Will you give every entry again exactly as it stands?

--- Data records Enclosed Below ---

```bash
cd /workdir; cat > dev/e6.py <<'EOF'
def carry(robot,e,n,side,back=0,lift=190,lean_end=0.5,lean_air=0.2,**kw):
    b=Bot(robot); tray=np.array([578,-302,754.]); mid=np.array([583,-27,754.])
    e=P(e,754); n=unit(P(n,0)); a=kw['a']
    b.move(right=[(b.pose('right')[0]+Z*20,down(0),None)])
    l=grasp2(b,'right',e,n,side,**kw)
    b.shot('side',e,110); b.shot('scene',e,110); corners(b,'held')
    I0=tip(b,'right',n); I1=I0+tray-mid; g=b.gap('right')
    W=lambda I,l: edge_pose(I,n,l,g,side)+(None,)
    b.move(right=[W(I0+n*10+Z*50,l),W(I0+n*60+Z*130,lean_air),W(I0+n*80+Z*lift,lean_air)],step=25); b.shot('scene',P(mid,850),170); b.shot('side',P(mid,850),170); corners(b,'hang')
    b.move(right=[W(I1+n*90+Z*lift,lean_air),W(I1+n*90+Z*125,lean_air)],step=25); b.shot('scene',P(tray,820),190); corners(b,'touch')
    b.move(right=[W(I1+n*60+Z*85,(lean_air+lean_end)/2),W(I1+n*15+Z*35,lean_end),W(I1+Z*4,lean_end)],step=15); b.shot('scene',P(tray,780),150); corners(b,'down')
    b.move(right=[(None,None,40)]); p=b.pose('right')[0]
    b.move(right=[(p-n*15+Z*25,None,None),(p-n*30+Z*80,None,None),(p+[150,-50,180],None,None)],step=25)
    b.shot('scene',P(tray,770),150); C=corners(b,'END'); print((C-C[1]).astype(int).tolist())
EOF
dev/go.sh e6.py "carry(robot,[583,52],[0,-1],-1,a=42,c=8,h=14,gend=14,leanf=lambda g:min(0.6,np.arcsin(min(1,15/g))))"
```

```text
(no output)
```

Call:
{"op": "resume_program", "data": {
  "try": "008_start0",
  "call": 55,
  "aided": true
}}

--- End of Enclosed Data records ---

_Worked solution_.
```bash
cd /workdir; cat > dev/e6.py <<'EOF'
def carry(robot,e,n,side,back=0,lift=190,lean_end=0.5,lean_air=0.2,**kw):
    b=Bot(robot); tray=np.array([578,-302,754.]); mid=np.array([583,-27,754.])
    e=P(e,754); n=unit(P(n,0)); a=kw['a']
    b.move(right=[(b.pose('right')[0]+Z*20,down(0),None)])
    l=grasp2(b,'right',e,n,side,**kw)
    b.shot('side',e,110); b.shot('scene',e,110); corners(b,'held')
    I0=tip(b,'right',n); I1=I0+tray-mid; g=b.gap('right')
    W=lambda I,l: edge_pose(I,n,l,g,side)+(None,)
    b.move(right=[W(I0+n*10+Z*50,l),W(I0+n*60+Z*130,lean_air),W(I0+n*80+Z*lift,lean_air)],step=25); b.shot('scene',P(mid,850),170); b.shot('side',P(mid,850),170); corners(b,'hang')
    b.move(right=[W(I1+n*90+Z*lift,lean_air),W(I1+n*90+Z*125,lean_air)],step=25); b.shot('scene',P(tray,820),190); corners(b,'touch')
    b.move(right=[W(I1+n*60+Z*85,(lean_air+lean_end)/2),W(I1+n*15+Z*35,lean_end),W(I1+Z*4,lean_end)],step=15); b.shot('scene',P(tray,780),150); corners(b,'down')
    b.move(right=[(None,None,40)]); p=b.pose('right')[0]
    b.move(right=[(p-n*15+Z*25,None,None),(p-n*30+Z*80,None,None),(p+[150,-50,180],None,None)],step=25)
    b.shot('scene',P(tray,770),150); C=corners(b,'END'); print((C-C[1]).astype(int).tolist())
EOF
dev/go.sh e6.py "carry(robot,[583,52],[0,-1],-1,a=42,c=8,h=14,gend=14,leanf=lambda g:min(0.6,np.arcsin(min(1,15/g))))"
```

```text
(no output)
```

Call:
{"op": "resume_program", "data": {
  "try": "008_start0",
  "call": 55,
  "aided": true
}}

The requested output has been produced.